Effective Ultrasonic Stimulation in Human Peripheral Nervous System

Abstract

Objective: Low-intensity ultrasound can stimulate excitable cells in a noninvasive and targeted manner, but which parameters are effective has remained elusive. This question has been difficult to answer because differences in transducers and parameters-frequency in particular-lead to profound differences in the stimulated tissue volumes. The objective of this study is to control for these differences and evaluate which ultrasound parameters are effective in stimulating excitable cells.

Methods: Here, we stimulated the human peripheral nervous system using a single transducer operating in a range of frequencies, and matched the stimulated volumes with an acoustic aperture.

Results: We found that low frequencies (300 kHz) are substantially more effective in generating tactile and nociceptive responses in humans compared to high frequencies (900 kHz). The strong effect of ultrasound frequency was observed for all pressures tested, for continuous and pulsed stimuli, and for tactile and nociceptive responses.

Conclusion: This prominent effect may be explained by a mechanical force associated with ultrasound. The effect is not due to heating, which would be weaker at the low frequency.

Significance: This controlled study reveals that ultrasonic stimulation of excitable cells is stronger at lower frequencies, which guides the choice of transducer hardware for effective ultrasonic stimulation of the peripheral nervous system in humans.

Fig. 1.. Ultrasound stimulation apparatus and stimuli.

(a) Setup. A focused ultrasound transducer delivered a 300 kHz or 900 kHz stimulus into a subject’s index finger through water. The ultrasound beam profile (dashed lines) was controlled through an aperture 4 mm in diameter. The water was either one-time degassed (18 subjects) or continuously degassed (8 subjects), and was kept at about 30°C. (b) Peak-normalized ultrasound pressure field for the two frequencies. The aperture size and pressure levels were set such that both frequencies produced a comparable focal volume (see Methods). The pressure profile was averaged over the x and y dimensions. The dotted lines show the 0.707 (0.5) pressure (intensity) levels to characterize the fields using full-width-at-half-maximum values. (c) Stimuli.

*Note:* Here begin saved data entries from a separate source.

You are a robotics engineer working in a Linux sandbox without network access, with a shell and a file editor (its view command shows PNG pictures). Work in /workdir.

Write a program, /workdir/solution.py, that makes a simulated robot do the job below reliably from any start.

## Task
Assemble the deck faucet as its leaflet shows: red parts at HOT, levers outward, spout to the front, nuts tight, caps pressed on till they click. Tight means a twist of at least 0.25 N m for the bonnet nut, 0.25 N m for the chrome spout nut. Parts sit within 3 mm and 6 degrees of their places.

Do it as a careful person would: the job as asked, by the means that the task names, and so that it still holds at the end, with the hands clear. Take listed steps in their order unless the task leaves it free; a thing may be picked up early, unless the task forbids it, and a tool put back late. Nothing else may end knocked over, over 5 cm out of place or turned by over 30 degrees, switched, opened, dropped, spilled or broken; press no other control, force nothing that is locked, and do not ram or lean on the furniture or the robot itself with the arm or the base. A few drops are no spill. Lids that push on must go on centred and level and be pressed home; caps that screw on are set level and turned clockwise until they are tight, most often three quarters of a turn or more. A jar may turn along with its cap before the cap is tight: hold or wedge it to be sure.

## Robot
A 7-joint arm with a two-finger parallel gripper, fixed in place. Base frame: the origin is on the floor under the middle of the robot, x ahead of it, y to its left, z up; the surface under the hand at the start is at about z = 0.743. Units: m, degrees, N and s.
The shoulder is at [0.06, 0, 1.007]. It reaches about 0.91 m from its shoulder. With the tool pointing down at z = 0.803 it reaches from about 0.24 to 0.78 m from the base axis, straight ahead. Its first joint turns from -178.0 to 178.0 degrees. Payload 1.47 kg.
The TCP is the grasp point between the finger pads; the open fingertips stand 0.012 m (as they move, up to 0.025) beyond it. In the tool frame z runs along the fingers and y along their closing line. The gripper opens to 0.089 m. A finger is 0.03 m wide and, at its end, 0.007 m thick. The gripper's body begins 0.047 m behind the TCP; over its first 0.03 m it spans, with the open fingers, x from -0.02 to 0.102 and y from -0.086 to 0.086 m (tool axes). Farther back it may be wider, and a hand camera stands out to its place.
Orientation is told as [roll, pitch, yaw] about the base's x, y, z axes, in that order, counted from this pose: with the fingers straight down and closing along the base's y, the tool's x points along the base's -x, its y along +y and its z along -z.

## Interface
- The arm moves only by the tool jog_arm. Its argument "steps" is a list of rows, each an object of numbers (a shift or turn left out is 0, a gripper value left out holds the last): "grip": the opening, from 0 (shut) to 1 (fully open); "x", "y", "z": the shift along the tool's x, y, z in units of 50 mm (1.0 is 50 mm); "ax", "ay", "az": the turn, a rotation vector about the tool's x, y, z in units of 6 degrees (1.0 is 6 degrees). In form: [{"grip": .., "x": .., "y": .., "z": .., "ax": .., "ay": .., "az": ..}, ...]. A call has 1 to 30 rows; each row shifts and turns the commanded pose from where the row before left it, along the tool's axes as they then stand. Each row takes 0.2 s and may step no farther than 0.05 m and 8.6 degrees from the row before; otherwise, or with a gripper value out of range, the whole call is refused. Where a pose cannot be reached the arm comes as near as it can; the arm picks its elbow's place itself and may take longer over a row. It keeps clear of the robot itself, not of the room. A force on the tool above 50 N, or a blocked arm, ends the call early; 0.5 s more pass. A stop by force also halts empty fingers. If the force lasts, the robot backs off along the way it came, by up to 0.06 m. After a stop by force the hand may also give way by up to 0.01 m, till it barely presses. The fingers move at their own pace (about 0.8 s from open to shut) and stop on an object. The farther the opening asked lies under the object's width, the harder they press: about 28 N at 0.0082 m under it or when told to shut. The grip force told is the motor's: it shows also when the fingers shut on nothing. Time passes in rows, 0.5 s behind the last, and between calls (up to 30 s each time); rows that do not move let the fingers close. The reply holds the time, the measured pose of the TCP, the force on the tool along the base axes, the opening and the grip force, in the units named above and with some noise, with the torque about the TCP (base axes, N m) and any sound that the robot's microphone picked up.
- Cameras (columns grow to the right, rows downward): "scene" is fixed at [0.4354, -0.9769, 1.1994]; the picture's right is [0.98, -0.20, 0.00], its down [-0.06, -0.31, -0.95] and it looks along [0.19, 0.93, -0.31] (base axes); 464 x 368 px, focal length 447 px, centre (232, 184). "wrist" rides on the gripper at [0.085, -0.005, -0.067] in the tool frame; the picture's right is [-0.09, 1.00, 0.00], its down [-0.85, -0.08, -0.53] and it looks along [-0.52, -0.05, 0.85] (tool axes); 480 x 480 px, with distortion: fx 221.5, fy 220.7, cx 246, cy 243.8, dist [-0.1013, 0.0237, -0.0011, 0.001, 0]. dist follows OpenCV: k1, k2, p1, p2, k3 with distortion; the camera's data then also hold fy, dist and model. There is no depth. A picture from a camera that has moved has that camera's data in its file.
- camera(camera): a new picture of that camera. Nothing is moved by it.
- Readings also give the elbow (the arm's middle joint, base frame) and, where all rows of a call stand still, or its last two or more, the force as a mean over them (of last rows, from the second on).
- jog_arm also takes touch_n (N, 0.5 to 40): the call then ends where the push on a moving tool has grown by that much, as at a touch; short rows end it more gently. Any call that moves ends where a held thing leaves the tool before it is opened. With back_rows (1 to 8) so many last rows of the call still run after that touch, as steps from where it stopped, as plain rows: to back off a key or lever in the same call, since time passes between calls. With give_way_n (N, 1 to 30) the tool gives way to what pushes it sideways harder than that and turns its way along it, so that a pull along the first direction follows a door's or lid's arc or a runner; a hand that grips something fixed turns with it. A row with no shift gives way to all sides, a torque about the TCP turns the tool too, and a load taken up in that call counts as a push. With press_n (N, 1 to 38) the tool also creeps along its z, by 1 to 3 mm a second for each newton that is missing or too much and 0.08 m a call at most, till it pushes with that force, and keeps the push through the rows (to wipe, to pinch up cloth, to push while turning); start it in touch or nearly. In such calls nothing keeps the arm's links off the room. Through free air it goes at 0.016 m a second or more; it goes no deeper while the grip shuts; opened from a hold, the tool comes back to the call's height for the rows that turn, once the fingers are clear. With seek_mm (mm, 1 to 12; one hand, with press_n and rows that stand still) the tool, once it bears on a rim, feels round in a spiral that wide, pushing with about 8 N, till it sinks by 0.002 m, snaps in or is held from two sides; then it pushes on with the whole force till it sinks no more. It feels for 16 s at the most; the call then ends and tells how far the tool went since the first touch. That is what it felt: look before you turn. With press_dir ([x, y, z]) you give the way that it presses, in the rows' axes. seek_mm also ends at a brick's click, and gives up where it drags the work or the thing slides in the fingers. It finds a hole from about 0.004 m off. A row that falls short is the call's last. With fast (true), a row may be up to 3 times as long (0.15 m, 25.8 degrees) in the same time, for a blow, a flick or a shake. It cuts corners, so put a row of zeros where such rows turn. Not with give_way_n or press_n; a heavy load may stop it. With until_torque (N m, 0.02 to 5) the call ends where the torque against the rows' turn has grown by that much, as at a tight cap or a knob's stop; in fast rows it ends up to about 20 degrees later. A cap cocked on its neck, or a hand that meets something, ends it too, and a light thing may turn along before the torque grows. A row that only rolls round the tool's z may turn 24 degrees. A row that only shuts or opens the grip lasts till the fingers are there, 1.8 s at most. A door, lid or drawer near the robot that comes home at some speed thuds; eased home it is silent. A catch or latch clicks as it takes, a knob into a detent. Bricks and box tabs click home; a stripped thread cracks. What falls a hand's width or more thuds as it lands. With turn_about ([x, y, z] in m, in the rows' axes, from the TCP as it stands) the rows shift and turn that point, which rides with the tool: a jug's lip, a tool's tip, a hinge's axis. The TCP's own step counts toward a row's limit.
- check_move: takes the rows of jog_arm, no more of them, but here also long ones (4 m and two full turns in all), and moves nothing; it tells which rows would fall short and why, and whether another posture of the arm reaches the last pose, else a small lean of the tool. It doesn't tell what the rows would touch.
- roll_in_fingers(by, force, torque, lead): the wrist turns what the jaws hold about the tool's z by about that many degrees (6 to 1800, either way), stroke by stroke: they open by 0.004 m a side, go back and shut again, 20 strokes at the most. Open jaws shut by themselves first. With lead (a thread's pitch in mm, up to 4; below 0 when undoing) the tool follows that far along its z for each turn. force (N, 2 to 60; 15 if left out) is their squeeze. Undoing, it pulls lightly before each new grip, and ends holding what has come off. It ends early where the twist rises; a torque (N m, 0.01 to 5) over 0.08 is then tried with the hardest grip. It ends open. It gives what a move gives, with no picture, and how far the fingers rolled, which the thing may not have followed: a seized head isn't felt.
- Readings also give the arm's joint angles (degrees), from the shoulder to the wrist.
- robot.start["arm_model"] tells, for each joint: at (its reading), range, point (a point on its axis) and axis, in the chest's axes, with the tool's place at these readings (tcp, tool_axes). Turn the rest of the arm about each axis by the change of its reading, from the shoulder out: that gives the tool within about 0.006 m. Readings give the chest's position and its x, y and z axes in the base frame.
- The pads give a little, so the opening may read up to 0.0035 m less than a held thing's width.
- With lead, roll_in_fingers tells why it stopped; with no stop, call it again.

Each subject experienced 10 repetitions of 12 distinct stimuli. The stimuli, 200 ms in duration, were selected randomly and delivered each 8–12 seconds. We tested 2 frequencies, 3 pressure levels, and continuous and pulsed (100 Hz, 20% duty) stimuli.

Fig. 2.. Low frequencies stimulate excitable cells more effectively than high frequencies.

Mean±s.e.m. response frequency for all 300 kHz stimuli (blue) and all 900 kHz stimuli (green). The data contain responses from all 26 subjects. Significance was assessed using paired t-test.

Fig. 3.. Low frequencies stimulate excitable cells more effectively than high frequencies, in all tested conditions.

Mean±s.e.m. response frequency for the specific stimuli at the 300 kHz carrier frequency (blue) and 900 kHz (green). Response frequency is presented as a function of the ultrasound pressure amplitude (top row), stimulus kind (continuous or pulsed; middle row), and the type of subjects’ response (tactile (tap or vibration) or nociceptive; bottom row). The significance of these effects is assessed using an omnibus linear model (Table I).

Fig. 4.. Individual responses to the individual stimuli.

Mean±s.e.m. response frequency separately for each of the 12 stimuli, and separately for the individual response kinds (see legend). The abscissa provides peak pressure (I_SPTA) values. The lines represent second-order polynomial fits.

Fig. 5.. Pulsed (continuous) stimuli more effectively elicit tactile (nociceptive) responses.

Mean±s.e.m. response frequency for vibrotactile (left) and nociceptive (right) responses, separately for pulsed and continuous stimuli. Significance is assessed using paired t-tests.

Fig. 6.. Detailed characteristics of the ultrasonic fields.

The pressure fields measured with hydrophone for the two distinct ultrasound frequencies. The fields were centered on the aperture. The values were normalized by their maximum (see color scale). The arrows represent gradients.